Eine neue aufmunternde Studie widerspricht dem Mythos, der moderne Mensch sehe lieber weg, anstatt zu helfen, wenn andere im öffentlichen Raum Gewalt ausgesetzt werden. Das Gegenteil ist demnach der Fall.

Wir leben in einer ichbezogenen Gesellschaft voller ängstlicher Narzissten, die beim kleinsten Anzeichen von Gefahr für das eigene Wohl und Wehe den Blick abwenden – und am liebsten verduften würden.

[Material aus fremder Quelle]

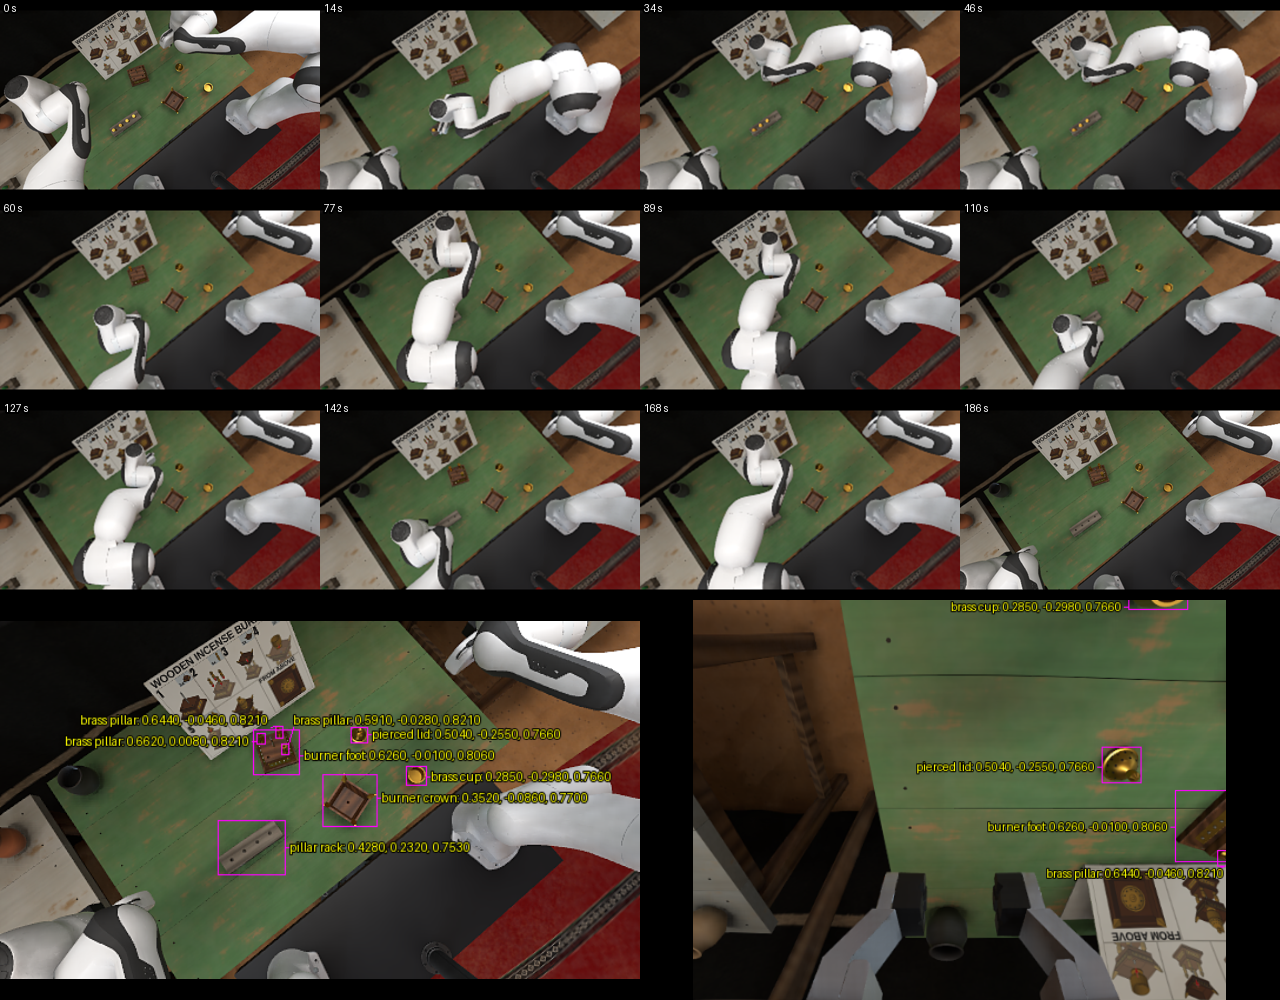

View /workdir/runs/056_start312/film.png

Dass dieses so oder ähnlich weit verbreitete Negativbild unserer modernen Gesellschaft ein Vorurteil ist, dass nicht unbedingt auf der Wahrheit fußt, zeigt eine neue internationale Untersuchung mit dänischer Beteiligung, berichtet „Videnskab.dk“.

In neun von zehn Fällen helfen Fremde einander

Die Forscher haben Überwachungs-Aufnahmen von Auseinandersetzungen auf in den Straßen dreier verschiedener Ländern untersucht. In neun von zehn Fällen haben Fremde eingegriffen, sind zur Hilfe gekommen.

„Das ist ein guter Impfstoff gegen die übertrieben pessimistische Vorstellung, dass die Zuschauer passiv sind. In 90 Prozent der Fälle mischen die Leute sich ein und das ist eine wichtige Schlussfolgerung, die breite Aufmerksamkeit verdient“, sagt Don Weenink vom Institut für Soziologie an der Universität Amsterdam zu „Videnskab.dk“.

Er hat an der Studie nicht mitgewirkt, sie aber für das Online-Newsportal ausgewertet.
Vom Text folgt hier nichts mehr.